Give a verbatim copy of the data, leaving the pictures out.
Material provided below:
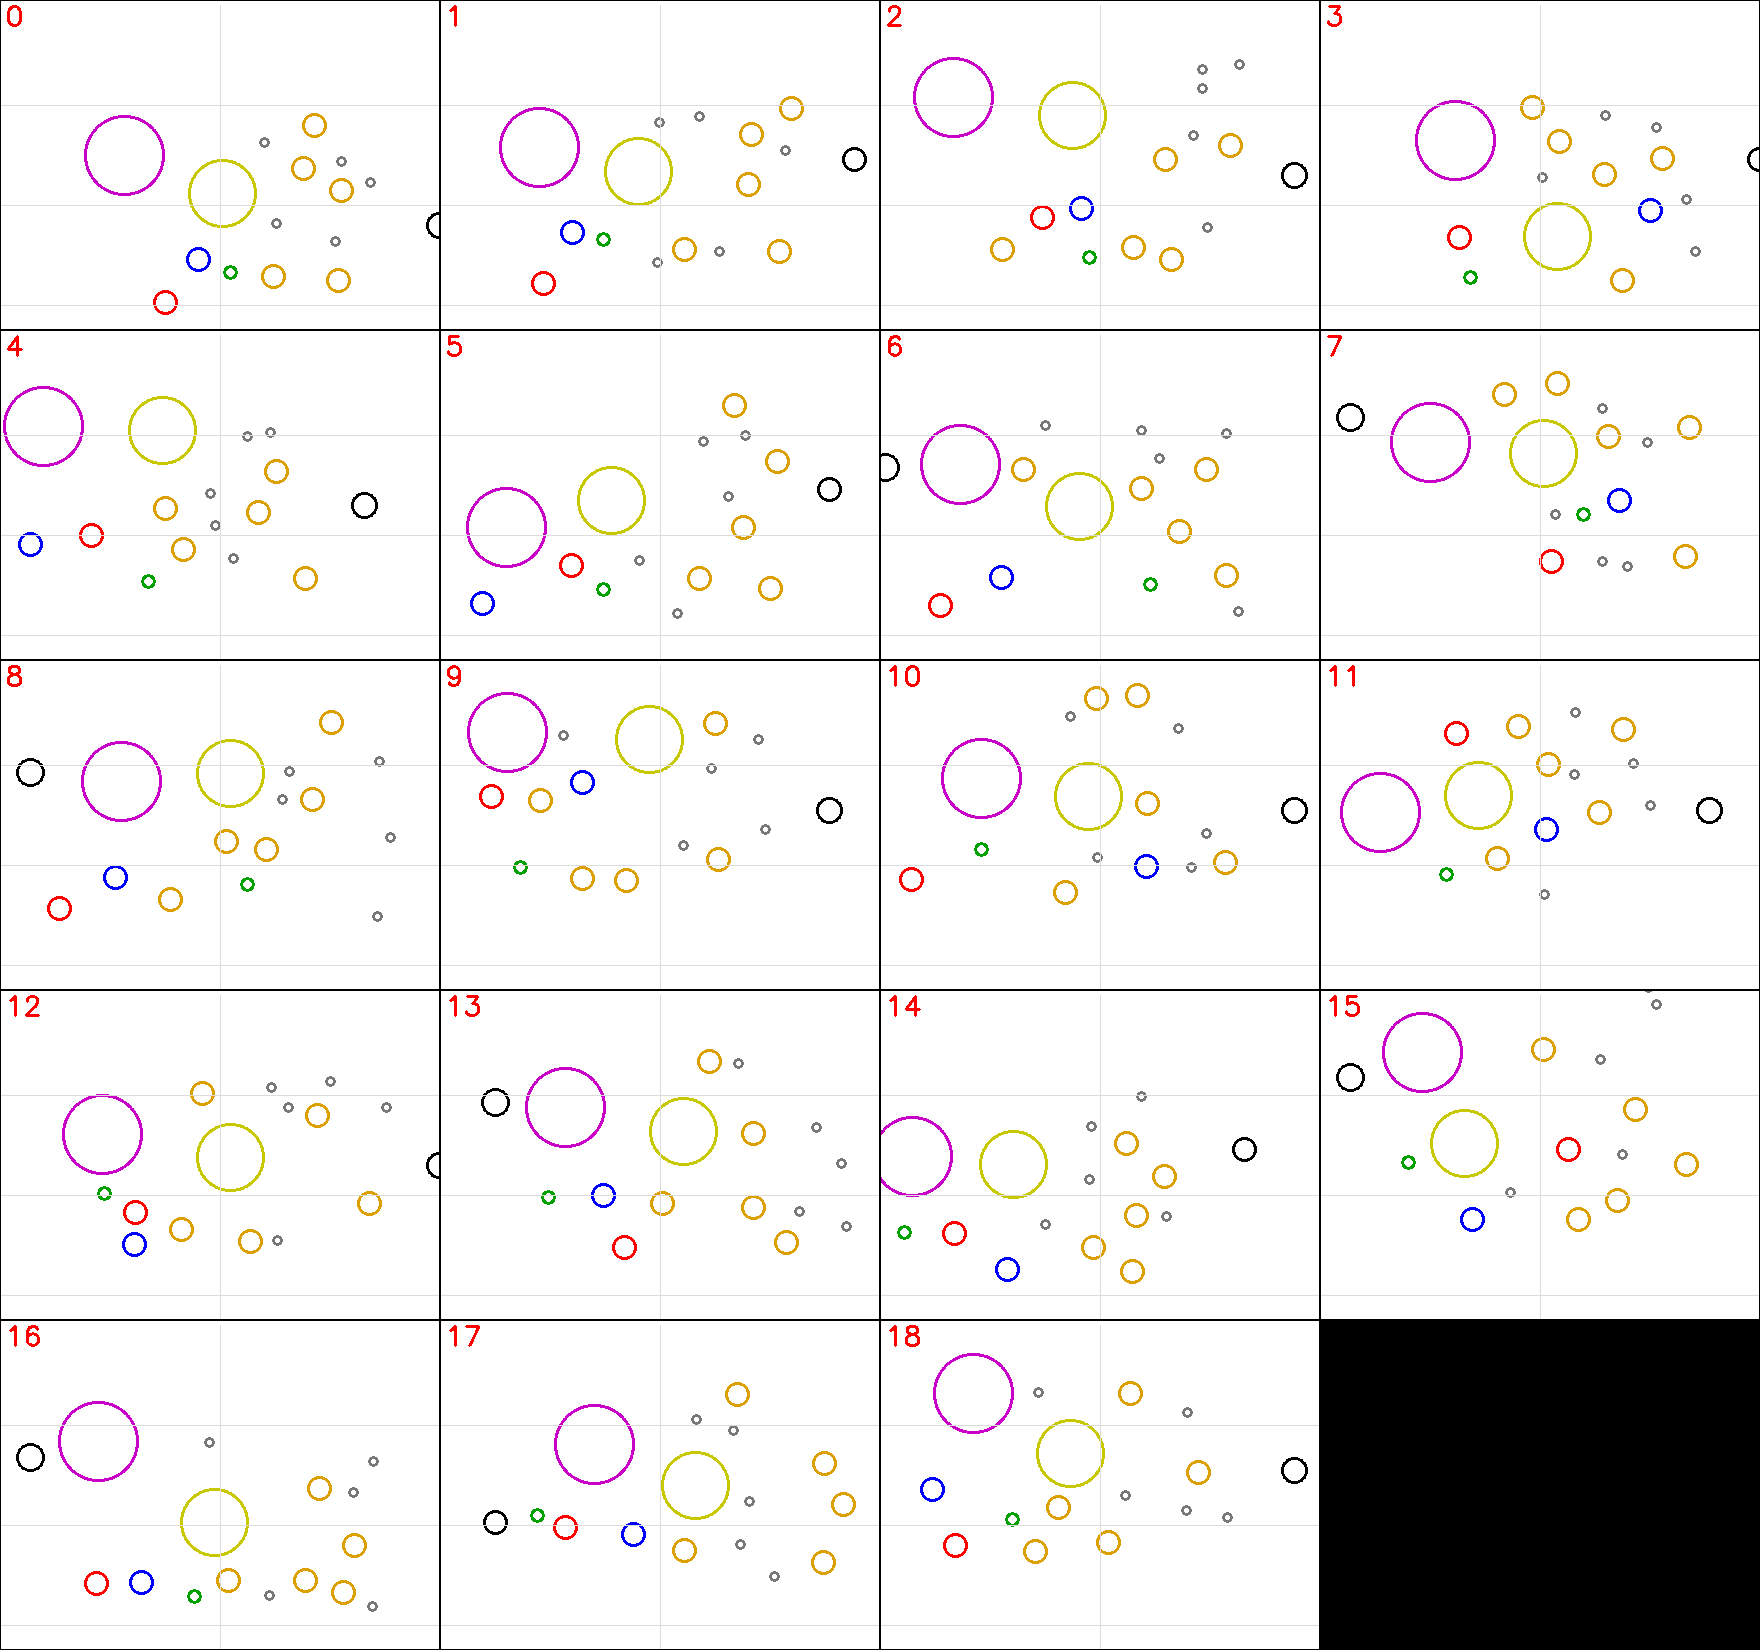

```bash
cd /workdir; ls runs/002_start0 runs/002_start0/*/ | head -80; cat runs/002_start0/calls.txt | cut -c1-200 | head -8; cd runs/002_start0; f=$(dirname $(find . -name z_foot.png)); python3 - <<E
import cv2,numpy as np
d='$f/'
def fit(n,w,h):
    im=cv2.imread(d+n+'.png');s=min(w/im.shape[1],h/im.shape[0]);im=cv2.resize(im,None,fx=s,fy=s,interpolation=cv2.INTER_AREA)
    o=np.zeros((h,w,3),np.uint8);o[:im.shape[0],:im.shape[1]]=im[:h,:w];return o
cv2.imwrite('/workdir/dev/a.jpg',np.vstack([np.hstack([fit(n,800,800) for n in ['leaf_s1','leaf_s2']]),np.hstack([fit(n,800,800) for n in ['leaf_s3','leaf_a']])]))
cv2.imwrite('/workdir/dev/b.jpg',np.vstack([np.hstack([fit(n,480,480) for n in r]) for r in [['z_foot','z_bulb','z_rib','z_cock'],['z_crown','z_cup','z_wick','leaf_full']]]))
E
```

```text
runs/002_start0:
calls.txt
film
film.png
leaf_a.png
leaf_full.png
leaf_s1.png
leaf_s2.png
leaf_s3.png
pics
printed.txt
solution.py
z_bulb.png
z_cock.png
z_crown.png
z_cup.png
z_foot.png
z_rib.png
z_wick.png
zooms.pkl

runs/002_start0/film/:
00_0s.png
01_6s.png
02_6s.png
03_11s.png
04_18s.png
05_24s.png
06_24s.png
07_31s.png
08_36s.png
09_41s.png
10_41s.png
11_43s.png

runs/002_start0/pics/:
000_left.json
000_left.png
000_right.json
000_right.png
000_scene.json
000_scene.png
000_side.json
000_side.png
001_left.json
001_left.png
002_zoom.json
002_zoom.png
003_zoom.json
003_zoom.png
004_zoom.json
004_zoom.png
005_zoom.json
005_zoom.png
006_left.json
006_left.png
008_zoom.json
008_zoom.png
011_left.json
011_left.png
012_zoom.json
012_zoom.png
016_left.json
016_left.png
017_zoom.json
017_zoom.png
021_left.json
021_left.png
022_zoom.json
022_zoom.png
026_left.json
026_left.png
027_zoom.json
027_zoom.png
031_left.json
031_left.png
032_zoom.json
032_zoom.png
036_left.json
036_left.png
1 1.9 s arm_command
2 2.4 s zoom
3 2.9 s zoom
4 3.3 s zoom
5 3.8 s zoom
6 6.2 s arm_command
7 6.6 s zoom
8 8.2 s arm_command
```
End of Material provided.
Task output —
```bash
cd /workdir; ls runs/002_start0 runs/002_start0/*/ | head -80; cat runs/002_start0/calls.txt | cut -c1-200 | head -8; cd runs/002_start0; f=$(dirname $(find . -name z_foot.png)); python3 - <<E
import cv2,numpy as np
d='$f/'
def fit(n,w,h):
    im=cv2.imread(d+n+'.png');s=min(w/im.shape[1],h/im.shape[0]);im=cv2.resize(im,None,fx=s,fy=s,interpolation=cv2.INTER_AREA)
    o=np.zeros((h,w,3),np.uint8);o[:im.shape[0],:im.shape[1]]=im[:h,:w];return o
cv2.imwrite('/workdir/dev/a.jpg',np.vstack([np.hstack([fit(n,800,800) for n in ['leaf_s1','leaf_s2']]),np.hstack([fit(n,800,800) for n in ['leaf_s3','leaf_a']])]))
cv2.imwrite('/workdir/dev/b.jpg',np.vstack([np.hstack([fit(n,480,480) for n in r]) for r in [['z_foot','z_bulb','z_rib','z_cock'],['z_crown','z_cup','z_wick','leaf_full']]]))
E
```

```text
runs/002_start0:
calls.txt
film
film.png
leaf_a.png
leaf_full.png
leaf_s1.png
leaf_s2.png
leaf_s3.png
pics
printed.txt
solution.py
z_bulb.png
z_cock.png
z_crown.png
z_cup.png
z_foot.png
z_rib.png
z_wick.png
zooms.pkl

runs/002_start0/film/:
00_0s.png
01_6s.png
02_6s.png
03_11s.png
04_18s.png
05_24s.png
06_24s.png
07_31s.png
08_36s.png
09_41s.png
10_41s.png
11_43s.png

runs/002_start0/pics/:
000_left.json
000_left.png
000_right.json
000_right.png
000_scene.json
000_scene.png
000_side.json
000_side.png
001_left.json
001_left.png
002_zoom.json
002_zoom.png
003_zoom.json
003_zoom.png
004_zoom.json
004_zoom.png
005_zoom.json
005_zoom.png
006_left.json
006_left.png
008_zoom.json
008_zoom.png
011_left.json
011_left.png
012_zoom.json
012_zoom.png
016_left.json
016_left.png
017_zoom.json
017_zoom.png
021_left.json
021_left.png
022_zoom.json
022_zoom.png
026_left.json
026_left.png
027_zoom.json
027_zoom.png
031_left.json
031_left.png
032_zoom.json
032_zoom.png
036_left.json
036_left.png
1 1.9 s arm_command
2 2.4 s zoom
3 2.9 s zoom
4 3.3 s zoom
5 3.8 s zoom
6 6.2 s arm_command
7 6.6 s zoom
8 8.2 s arm_command
```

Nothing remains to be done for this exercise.